An achingly slow moment revealed itself in silence. She passed him the reefer, he took a drag, passed it back. “I guess we’re both about halfway to hell by now,” she said.

“Oh, I don’t know,” he said, and everything seemed to let go of him to make way for that rush of exhilaration he’d been feeling ever since she’d stepped into the can with him, “I’d say it’s more like three quarters,” and they were laughing all over again, in two-part harmony.

It was Harvey himself who finally came to fetch them and when Johnny opened the door on him and the smoke flowed out into the hallway she felt shamed — this wasn’t what she’d come for, this wasn’t professional or even sensible. Of course, Harvey had seen it all in his day, but still he gave her a sour look and it made her feel like some runaway or delinquent caught in the act.

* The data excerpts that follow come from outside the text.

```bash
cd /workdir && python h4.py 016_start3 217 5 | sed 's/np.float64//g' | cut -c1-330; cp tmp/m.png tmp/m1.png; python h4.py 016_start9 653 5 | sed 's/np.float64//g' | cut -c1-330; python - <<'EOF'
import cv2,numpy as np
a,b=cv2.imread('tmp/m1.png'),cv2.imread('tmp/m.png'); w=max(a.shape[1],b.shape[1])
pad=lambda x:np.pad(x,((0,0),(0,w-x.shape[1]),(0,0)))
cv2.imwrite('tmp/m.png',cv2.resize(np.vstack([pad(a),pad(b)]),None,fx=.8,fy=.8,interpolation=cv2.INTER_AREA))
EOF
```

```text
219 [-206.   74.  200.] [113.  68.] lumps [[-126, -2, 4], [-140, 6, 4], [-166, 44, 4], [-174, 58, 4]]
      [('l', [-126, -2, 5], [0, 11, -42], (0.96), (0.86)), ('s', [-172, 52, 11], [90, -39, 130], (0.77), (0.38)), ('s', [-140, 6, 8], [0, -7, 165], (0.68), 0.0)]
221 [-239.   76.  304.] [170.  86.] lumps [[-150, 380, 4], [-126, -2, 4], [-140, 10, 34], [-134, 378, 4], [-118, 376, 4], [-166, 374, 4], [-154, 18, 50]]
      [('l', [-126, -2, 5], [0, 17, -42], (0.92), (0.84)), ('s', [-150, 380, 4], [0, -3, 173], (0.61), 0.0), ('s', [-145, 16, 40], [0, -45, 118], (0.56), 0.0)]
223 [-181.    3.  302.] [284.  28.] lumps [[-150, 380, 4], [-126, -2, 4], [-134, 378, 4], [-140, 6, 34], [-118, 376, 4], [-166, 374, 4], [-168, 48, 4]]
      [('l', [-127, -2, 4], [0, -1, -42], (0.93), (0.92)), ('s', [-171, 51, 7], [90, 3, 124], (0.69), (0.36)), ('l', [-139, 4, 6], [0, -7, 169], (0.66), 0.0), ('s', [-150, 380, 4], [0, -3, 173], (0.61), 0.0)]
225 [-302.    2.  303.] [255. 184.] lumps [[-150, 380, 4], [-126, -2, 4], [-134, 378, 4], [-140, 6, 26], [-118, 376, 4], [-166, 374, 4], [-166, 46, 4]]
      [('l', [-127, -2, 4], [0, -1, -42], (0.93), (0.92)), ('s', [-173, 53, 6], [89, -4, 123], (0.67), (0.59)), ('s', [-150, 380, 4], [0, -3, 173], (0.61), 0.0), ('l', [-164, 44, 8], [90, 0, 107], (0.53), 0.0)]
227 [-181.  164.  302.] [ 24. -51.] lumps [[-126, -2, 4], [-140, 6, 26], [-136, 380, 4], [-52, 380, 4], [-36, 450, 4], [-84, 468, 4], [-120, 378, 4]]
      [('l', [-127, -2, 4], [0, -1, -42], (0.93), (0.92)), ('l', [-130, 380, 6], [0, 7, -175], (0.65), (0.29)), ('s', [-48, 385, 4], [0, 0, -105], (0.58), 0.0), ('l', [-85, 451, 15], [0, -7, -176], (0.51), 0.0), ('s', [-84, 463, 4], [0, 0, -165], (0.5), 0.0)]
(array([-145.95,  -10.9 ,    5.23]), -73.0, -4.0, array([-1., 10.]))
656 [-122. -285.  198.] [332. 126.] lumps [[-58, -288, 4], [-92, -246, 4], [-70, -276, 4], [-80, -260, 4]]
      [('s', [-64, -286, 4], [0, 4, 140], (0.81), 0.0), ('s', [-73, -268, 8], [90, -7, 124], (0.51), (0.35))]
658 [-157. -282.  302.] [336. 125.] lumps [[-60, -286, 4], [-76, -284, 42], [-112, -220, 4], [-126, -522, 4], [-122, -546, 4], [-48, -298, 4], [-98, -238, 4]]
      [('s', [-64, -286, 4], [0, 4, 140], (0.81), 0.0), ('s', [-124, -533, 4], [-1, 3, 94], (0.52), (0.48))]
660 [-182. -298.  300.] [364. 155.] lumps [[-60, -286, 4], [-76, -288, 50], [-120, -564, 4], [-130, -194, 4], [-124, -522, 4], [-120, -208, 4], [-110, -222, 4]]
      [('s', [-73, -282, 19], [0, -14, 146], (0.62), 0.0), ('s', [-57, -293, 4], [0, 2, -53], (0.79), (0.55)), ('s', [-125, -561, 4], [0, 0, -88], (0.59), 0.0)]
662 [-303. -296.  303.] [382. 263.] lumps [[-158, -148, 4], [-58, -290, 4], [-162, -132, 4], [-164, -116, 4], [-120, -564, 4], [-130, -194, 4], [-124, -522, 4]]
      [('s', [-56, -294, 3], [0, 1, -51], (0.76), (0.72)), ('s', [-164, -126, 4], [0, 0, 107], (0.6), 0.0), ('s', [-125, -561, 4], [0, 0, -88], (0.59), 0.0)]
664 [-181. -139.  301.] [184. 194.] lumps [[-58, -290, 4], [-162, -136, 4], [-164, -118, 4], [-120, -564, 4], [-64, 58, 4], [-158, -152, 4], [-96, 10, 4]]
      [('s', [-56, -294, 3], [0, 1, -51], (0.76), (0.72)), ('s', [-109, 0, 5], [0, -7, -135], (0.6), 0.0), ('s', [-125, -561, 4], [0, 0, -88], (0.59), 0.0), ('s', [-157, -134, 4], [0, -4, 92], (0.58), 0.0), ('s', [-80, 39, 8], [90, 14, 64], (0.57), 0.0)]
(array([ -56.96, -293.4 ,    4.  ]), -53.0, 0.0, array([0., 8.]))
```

For a moment she flashed on the one time she’d been arrested — in a hotel room in Kansas City, after a night when she’d felt the music right down in her cells, when she’d felt unbeatable — but she stopped right there amidst the clutter and shook out her hair to compose herself. Harvey was white-faced. He was furious and why wouldn’t he be? But Johnny chose to ignore it, still riding the exhilaration they’d felt in the bathroom — and it wasn’t the reefer, that wasn’t it at all, or not all of it — and he said, “Hey, Harvey, come on, man, don’t sweat it. We’re ready to slay ’em, aren’t we, babe?”

“Sure,” she said, “sure,” and then they were back in the studio, dirty looks all around, Harvey settling into the control booth with Fred Silver, and the opening strains of “Little Suzy Snowflake,” replete with glockenspiel and tinkling triangle, enveloping the room.

“No, no, no, no,” Johnny shouted, waving his arms through the intro, “cut, cut, cut!”

Neff’s face hung suspended behind the window of the control booth. “What’s the matter now?” his voice boomed, gigantic, disproportionate, sliced three ways with exasperation.

Johnny was conscious of his body, of his shoulders slipping against the pads of his jacket and the slick material of his pants grabbing at his crotch as he turned and gestured to the booth with both palms held out in offering. “It’s just that Darlene and me were working something out back there — warming up, you know? I just think we need to cut the B-side first. What do you think?”

Nobody said a word. He looked at Darlene. Her eyes were blank.

There was a rumble from the control booth, Harvey with his hand over the mike conferring with Fred Silver, the session men studying the cuffs of their trousers, something, somewhere, making a dull slippery hissing sound — they were running tape, and the apprehension of it brought him back to himself.